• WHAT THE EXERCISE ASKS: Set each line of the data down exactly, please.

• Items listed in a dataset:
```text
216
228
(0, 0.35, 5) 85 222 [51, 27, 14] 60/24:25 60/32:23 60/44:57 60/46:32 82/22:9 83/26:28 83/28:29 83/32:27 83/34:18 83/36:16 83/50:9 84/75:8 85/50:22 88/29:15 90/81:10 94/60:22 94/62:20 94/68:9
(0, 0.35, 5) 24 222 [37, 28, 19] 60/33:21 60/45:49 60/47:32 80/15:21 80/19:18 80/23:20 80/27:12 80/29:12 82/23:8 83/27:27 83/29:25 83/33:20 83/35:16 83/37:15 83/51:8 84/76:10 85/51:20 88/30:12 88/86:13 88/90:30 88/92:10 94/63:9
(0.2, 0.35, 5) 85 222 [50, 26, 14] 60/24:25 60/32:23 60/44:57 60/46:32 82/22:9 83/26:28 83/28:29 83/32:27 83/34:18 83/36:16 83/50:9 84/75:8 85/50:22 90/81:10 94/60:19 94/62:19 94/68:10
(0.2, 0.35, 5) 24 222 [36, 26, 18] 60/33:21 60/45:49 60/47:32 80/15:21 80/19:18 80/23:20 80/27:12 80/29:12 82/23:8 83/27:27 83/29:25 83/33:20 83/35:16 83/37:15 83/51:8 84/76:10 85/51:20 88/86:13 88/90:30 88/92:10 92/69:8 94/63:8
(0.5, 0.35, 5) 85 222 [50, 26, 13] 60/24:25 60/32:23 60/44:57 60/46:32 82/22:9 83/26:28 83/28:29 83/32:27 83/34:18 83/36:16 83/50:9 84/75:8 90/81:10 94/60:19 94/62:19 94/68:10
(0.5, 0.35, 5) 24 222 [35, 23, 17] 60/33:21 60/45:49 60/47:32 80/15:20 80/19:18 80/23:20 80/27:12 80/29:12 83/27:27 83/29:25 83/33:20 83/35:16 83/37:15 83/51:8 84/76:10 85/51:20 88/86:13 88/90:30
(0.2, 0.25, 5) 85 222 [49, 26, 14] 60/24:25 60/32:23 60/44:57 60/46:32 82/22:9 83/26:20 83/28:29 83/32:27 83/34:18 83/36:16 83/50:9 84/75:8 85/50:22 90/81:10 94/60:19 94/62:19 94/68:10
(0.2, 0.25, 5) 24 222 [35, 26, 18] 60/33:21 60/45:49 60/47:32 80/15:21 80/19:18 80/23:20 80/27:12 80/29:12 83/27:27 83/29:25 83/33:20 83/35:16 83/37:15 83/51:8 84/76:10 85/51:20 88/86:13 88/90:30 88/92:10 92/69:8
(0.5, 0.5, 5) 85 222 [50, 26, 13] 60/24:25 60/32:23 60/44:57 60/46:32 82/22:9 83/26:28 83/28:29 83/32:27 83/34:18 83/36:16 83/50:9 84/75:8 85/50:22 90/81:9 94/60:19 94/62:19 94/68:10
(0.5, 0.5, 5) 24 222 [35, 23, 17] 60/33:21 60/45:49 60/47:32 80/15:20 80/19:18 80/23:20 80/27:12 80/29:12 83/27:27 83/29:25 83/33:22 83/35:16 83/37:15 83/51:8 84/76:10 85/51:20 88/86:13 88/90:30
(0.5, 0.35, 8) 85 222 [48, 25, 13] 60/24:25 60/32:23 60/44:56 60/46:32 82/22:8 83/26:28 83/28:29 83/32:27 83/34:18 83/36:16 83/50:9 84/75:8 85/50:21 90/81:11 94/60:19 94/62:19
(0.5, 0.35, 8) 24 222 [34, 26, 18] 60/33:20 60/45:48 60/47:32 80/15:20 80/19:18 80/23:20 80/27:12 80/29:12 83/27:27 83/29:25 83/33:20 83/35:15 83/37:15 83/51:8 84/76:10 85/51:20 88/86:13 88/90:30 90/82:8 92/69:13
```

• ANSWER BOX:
```text
216
228
(0, 0.35, 5) 85 222 [51, 27, 14] 60/24:25 60/32:23 60/44:57 60/46:32 82/22:9 83/26:28 83/28:29 83/32:27 83/34:18 83/36:16 83/50:9 84/75:8 85/50:22 88/29:15 90/81:10 94/60:22 94/62:20 94/68:9
(0, 0.35, 5) 24 222 [37, 28, 19] 60/33:21 60/45:49 60/47:32 80/15:21 80/19:18 80/23:20 80/27:12 80/29:12 82/23:8 83/27:27 83/29:25 83/33:20 83/35:16 83/37:15 83/51:8 84/76:10 85/51:20 88/30:12 88/86:13 88/90:30 88/92:10 94/63:9
(0.2, 0.35, 5) 85 222 [50, 26, 14] 60/24:25 60/32:23 60/44:57 60/46:32 82/22:9 83/26:28 83/28:29 83/32:27 83/34:18 83/36:16 83/50:9 84/75:8 85/50:22 90/81:10 94/60:19 94/62:19 94/68:10
(0.2, 0.35, 5) 24 222 [36, 26, 18] 60/33:21 60/45:49 60/47:32 80/15:21 80/19:18 80/23:20 80/27:12 80/29:12 82/23:8 83/27:27 83/29:25 83/33:20 83/35:16 83/37:15 83/51:8 84/76:10 85/51:20 88/86:13 88/90:30 88/92:10 92/69:8 94/63:8
(0.5, 0.35, 5) 85 222 [50, 26, 13] 60/24:25 60/32:23 60/44:57 60/46:32 82/22:9 83/26:28 83/28:29 83/32:27 83/34:18 83/36:16 83/50:9 84/75:8 90/81:10 94/60:19 94/62:19 94/68:10
(0.5, 0.35, 5) 24 222 [35, 23, 17] 60/33:21 60/45:49 60/47:32 80/15:20 80/19:18 80/23:20 80/27:12 80/29:12 83/27:27 83/29:25 83/33:20 83/35:16 83/37:15 83/51:8 84/76:10 85/51:20 88/86:13 88/90:30
(0.2, 0.25, 5) 85 222 [49, 26, 14] 60/24:25 60/32:23 60/44:57 60/46:32 82/22:9 83/26:20 83/28:29 83/32:27 83/34:18 83/36:16 83/50:9 84/75:8 85/50:22 90/81:10 94/60:19 94/62:19 94/68:10
(0.2, 0.25, 5) 24 222 [35, 26, 18] 60/33:21 60/45:49 60/47:32 80/15:21 80/19:18 80/23:20 80/27:12 80/29:12 83/27:27 83/29:25 83/33:20 83/35:16 83/37:15 83/51:8 84/76:10 85/51:20 88/86:13 88/90:30 88/92:10 92/69:8
(0.5, 0.5, 5) 85 222 [50, 26, 13] 60/24:25 60/32:23 60/44:57 60/46:32 82/22:9 83/26:28 83/28:29 83/32:27 83/34:18 83/36:16 83/50:9 84/75:8 85/50:22 90/81:9 94/60:19 94/62:19 94/68:10
(0.5, 0.5, 5) 24 222 [35, 23, 17] 60/33:21 60/45:49 60/47:32 80/15:20 80/19:18 80/23:20 80/27:12 80/29:12 83/27:27 83/29:25 83/33:22 83/35:16 83/37:15 83/51:8 84/76:10 85/51:20 88/86:13 88/90:30
(0.5, 0.35, 8) 85 222 [48, 25, 13] 60/24:25 60/32:23 60/44:56 60/46:32 82/22:8 83/26:28 83/28:29 83/32:27 83/34:18 83/36:16 83/50:9 84/75:8 85/50:21 90/81:11 94/60:19 94/62:19
(0.5, 0.35, 8) 24 222 [34, 26, 18] 60/33:20 60/45:48 60/47:32 80/15:20 80/19:18 80/23:20 80/27:12 80/29:12 83/27:27 83/29:25 83/33:20 83/35:15 83/37:15 83/51:8 84/76:10 85/51:20 88/86:13 88/90:30 90/82:8 92/69:13
```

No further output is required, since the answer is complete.